Unterschiede zwischen den Ländern
Unterschiede zwischen den Ländern gab es jedoch in der generellen Bereitschaft, Menschen zu opfern. Im ersten Szenario würden beispielsweise 82 Prozent der Deutschen billigen, den einzelnen Menschen zu opfern, in den meisten westlichen Ländern sind die Werte ähnlich. Lediglich in einigen ostasiatischen Ländern ist das Ausmaß der Bereitschaft, einen Menschen für das Leben mehrerer zu opfern, auffallend geringer. In China beispielsweise billigen nur 58 Prozent der TeilnehmerInnen die Weiche im ersten Szenario umzustellen. Im dritten Szenario weichen die Antworten zwischen den Ländern stärker voneinander ab.

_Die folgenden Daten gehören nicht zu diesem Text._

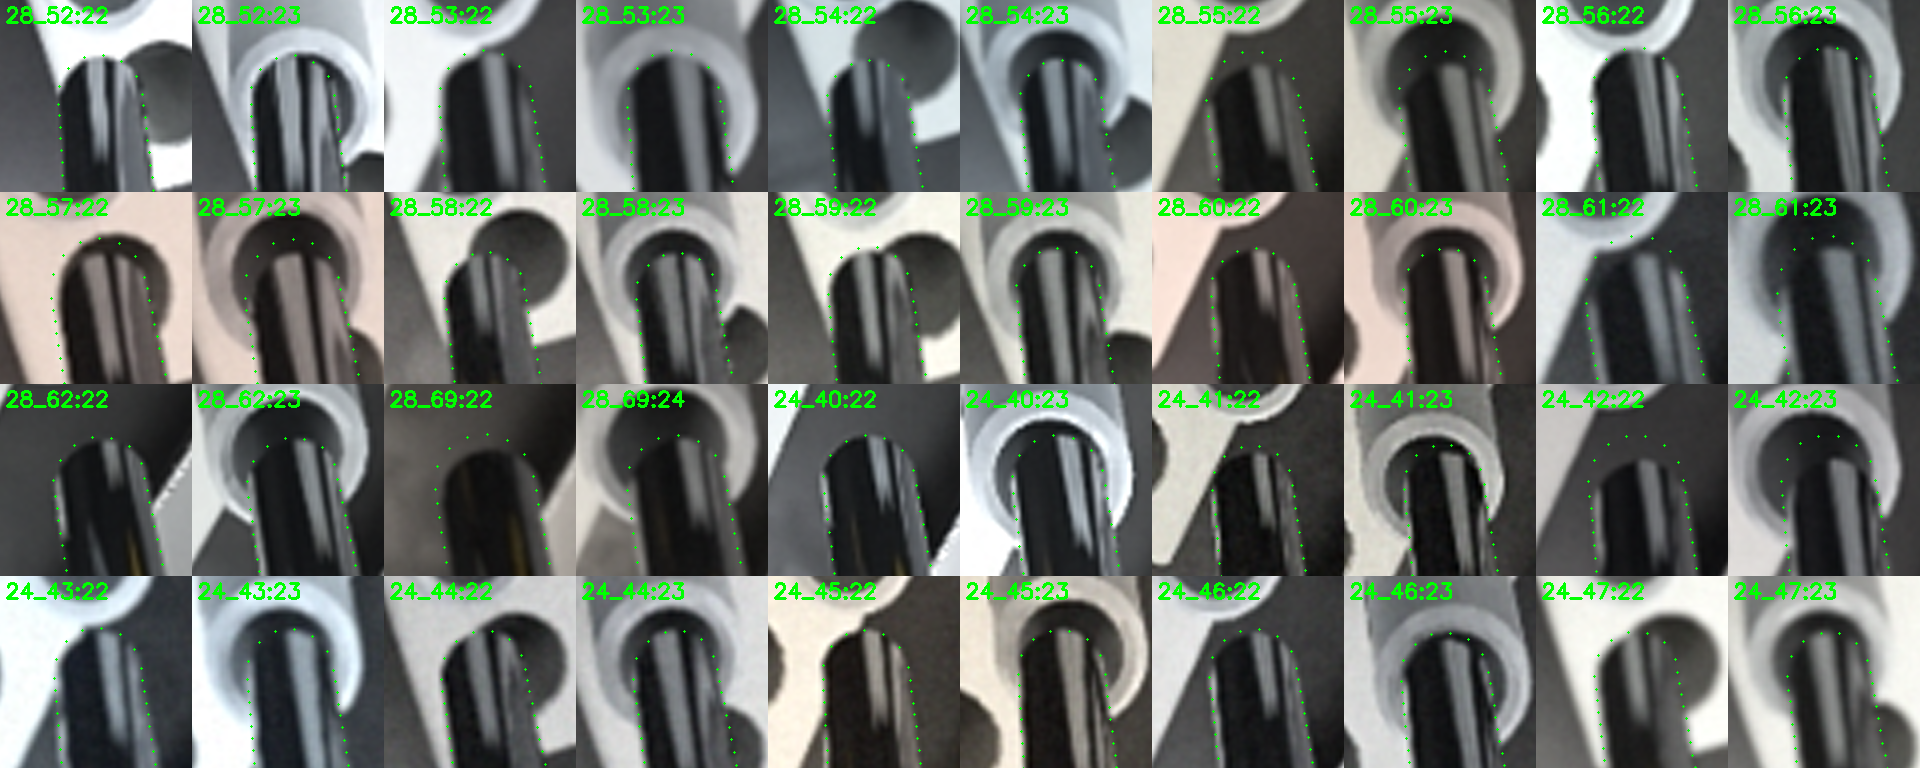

So stimmen 49 Prozent der TeilnehmerInnen in Deutschland zu, den großen Mann von der Fußgängerbrücke zu stoßen, in Vietnam sind es hingegen 66 Prozent, in China nur 32 Prozent.
Im Vergleich mit anderen bereits erforschten Eigenarten in den Ländern fanden die Forscher einen auffälligen Zusammenhang: In Ländern, in denen es schwierig ist, außerhalb von traditionellen sozialen Gebilden, wie Familie oder Beruf, neue Beziehungen zu knüpfen, ist auch die Bereitschaft einen Menschen zu opfern geringer. Die Wissenschaftler vermuten, dass Menschen davor zurückschrecken, kontroverse und unpopuläre Entscheidungen zu treffen, wenn sie Angst haben, ihre aktuellen Beziehungen zu verlieren. «Die Menschen befürchten möglicherweise, dass sie als ‚Monster‘ wahrgenommen werden könnten, wenn sie bereit sind, das Leben eines Menschen für das Allgemeinwohl zu opfern. Es ist noch zu früh, um einen klaren, kausalen Zusammenhang zwischen den kulturspezifischen, moralischen Entscheidungen der Menschen und der Leichtigkeit, mit der sie neue Beziehungen eingehen können, herzustellen. Es gibt jedoch vermehrt Anzeichen dafür, dass die Art und Weise, wie das persönliche Ansehen in einer bestimmten Kultur gepflegt wird, die moralischen Intuitionen der Menschen aus dieser Kultur beeinflussen kann”, sagt Iyad Rahwan.